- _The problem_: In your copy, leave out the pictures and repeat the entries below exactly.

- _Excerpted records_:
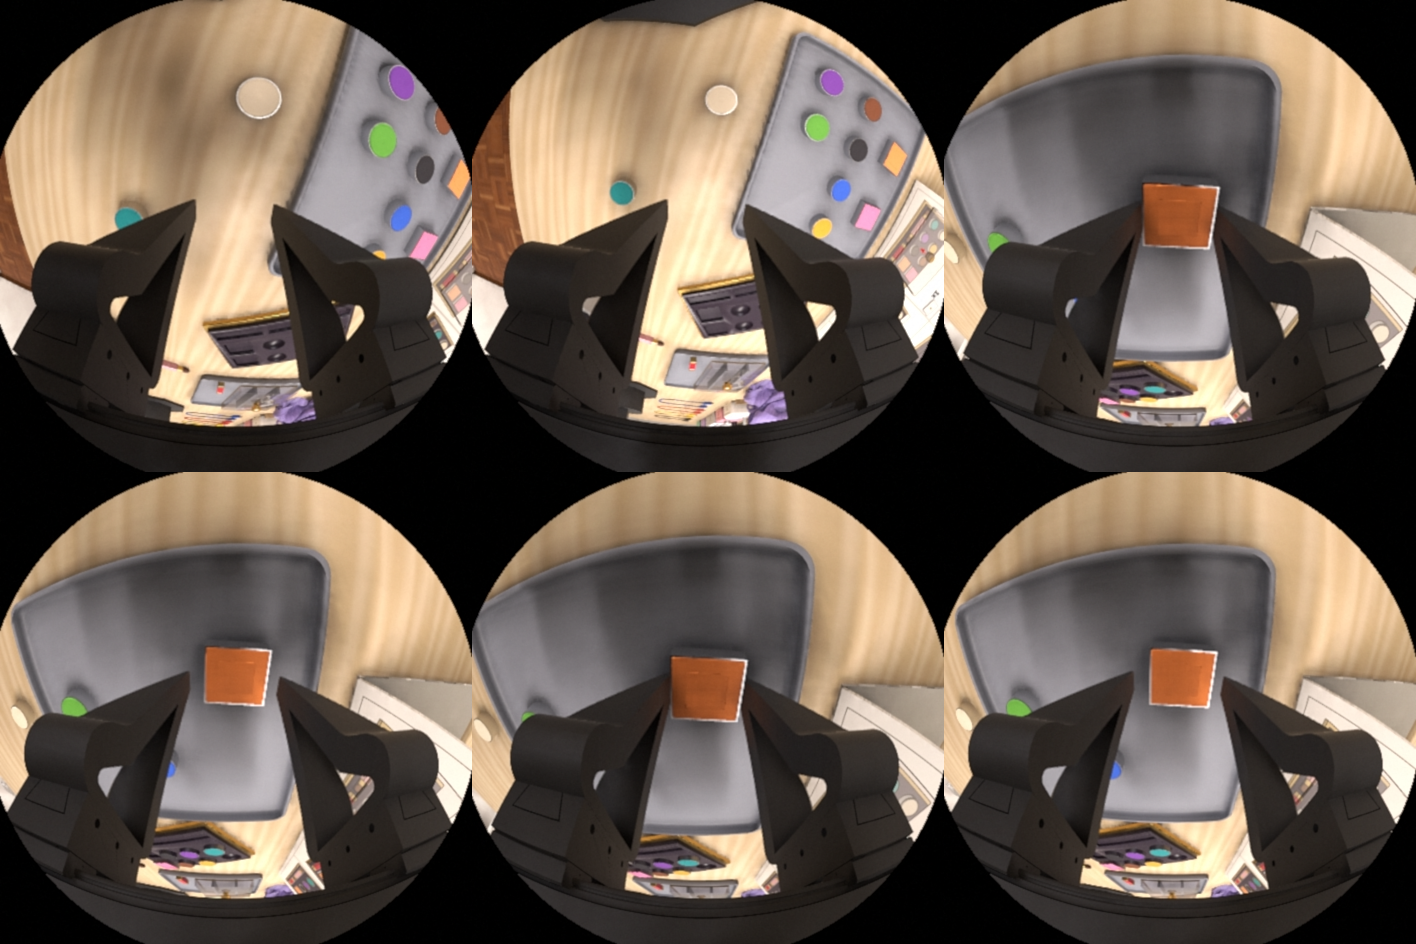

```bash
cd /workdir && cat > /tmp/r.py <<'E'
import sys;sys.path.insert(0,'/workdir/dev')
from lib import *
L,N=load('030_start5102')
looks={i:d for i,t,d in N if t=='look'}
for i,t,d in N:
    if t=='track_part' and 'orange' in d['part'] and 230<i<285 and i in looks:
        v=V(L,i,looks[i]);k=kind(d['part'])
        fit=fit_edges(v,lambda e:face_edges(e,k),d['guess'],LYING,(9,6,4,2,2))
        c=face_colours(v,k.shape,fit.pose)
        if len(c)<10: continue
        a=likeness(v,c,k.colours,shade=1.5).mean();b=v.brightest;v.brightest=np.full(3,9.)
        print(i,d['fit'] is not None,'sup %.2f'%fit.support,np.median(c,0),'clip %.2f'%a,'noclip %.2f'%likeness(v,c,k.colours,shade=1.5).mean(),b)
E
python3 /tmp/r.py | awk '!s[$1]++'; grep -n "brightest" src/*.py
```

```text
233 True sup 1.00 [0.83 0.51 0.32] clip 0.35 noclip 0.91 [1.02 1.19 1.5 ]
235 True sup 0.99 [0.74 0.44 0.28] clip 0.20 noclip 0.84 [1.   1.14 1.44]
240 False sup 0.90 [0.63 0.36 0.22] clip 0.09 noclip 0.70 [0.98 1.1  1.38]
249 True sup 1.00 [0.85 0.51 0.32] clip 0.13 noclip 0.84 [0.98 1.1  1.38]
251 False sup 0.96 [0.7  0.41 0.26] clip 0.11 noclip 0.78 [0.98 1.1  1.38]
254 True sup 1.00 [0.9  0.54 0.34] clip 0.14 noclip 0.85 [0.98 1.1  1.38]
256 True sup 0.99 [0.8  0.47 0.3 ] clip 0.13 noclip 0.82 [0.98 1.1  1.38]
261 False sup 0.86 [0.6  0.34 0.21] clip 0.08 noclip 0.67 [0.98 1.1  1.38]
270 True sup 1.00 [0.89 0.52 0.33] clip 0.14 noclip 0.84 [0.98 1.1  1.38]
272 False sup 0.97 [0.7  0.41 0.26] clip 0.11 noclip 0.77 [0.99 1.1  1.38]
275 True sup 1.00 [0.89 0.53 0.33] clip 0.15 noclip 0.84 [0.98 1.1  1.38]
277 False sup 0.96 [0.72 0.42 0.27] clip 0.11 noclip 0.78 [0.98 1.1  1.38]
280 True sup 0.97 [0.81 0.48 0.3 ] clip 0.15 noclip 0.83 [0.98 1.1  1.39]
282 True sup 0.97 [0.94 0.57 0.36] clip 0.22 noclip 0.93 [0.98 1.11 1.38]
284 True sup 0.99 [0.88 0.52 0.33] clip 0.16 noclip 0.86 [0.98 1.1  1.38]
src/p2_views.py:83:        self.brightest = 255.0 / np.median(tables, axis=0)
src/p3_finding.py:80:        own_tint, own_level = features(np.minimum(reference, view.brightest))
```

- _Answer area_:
```bash
cd /workdir && cat > /tmp/r.py <<'E'
import sys;sys.path.insert(0,'/workdir/dev')
from lib import *
L,N=load('030_start5102')
looks={i:d for i,t,d in N if t=='look'}
for i,t,d in N:
    if t=='track_part' and 'orange' in d['part'] and 230<i<285 and i in looks:
        v=V(L,i,looks[i]);k=kind(d['part'])
        fit=fit_edges(v,lambda e:face_edges(e,k),d['guess'],LYING,(9,6,4,2,2))
        c=face_colours(v,k.shape,fit.pose)
        if len(c)<10: continue
        a=likeness(v,c,k.colours,shade=1.5).mean();b=v.brightest;v.brightest=np.full(3,9.)
        print(i,d['fit'] is not None,'sup %.2f'%fit.support,np.median(c,0),'clip %.2f'%a,'noclip %.2f'%likeness(v,c,k.colours,shade=1.5).mean(),b)
E
python3 /tmp/r.py | awk '!s[$1]++'; grep -n "brightest" src/*.py
```

```text
233 True sup 1.00 [0.83 0.51 0.32] clip 0.35 noclip 0.91 [1.02 1.19 1.5 ]
235 True sup 0.99 [0.74 0.44 0.28] clip 0.20 noclip 0.84 [1.   1.14 1.44]
240 False sup 0.90 [0.63 0.36 0.22] clip 0.09 noclip 0.70 [0.98 1.1  1.38]
249 True sup 1.00 [0.85 0.51 0.32] clip 0.13 noclip 0.84 [0.98 1.1  1.38]
251 False sup 0.96 [0.7  0.41 0.26] clip 0.11 noclip 0.78 [0.98 1.1  1.38]
254 True sup 1.00 [0.9  0.54 0.34] clip 0.14 noclip 0.85 [0.98 1.1  1.38]
256 True sup 0.99 [0.8  0.47 0.3 ] clip 0.13 noclip 0.82 [0.98 1.1  1.38]
261 False sup 0.86 [0.6  0.34 0.21] clip 0.08 noclip 0.67 [0.98 1.1  1.38]
270 True sup 1.00 [0.89 0.52 0.33] clip 0.14 noclip 0.84 [0.98 1.1  1.38]
272 False sup 0.97 [0.7  0.41 0.26] clip 0.11 noclip 0.77 [0.99 1.1  1.38]
275 True sup 1.00 [0.89 0.53 0.33] clip 0.15 noclip 0.84 [0.98 1.1  1.38]
277 False sup 0.96 [0.72 0.42 0.27] clip 0.11 noclip 0.78 [0.98 1.1  1.38]
280 True sup 0.97 [0.81 0.48 0.3 ] clip 0.15 noclip 0.83 [0.98 1.1  1.39]
282 True sup 0.97 [0.94 0.57 0.36] clip 0.22 noclip 0.93 [0.98 1.11 1.38]
284 True sup 0.99 [0.88 0.52 0.33] clip 0.16 noclip 0.86 [0.98 1.1  1.38]
src/p2_views.py:83:        self.brightest = 255.0 / np.median(tables, axis=0)
src/p3_finding.py:80:        own_tint, own_level = features(np.minimum(reference, view.brightest))
```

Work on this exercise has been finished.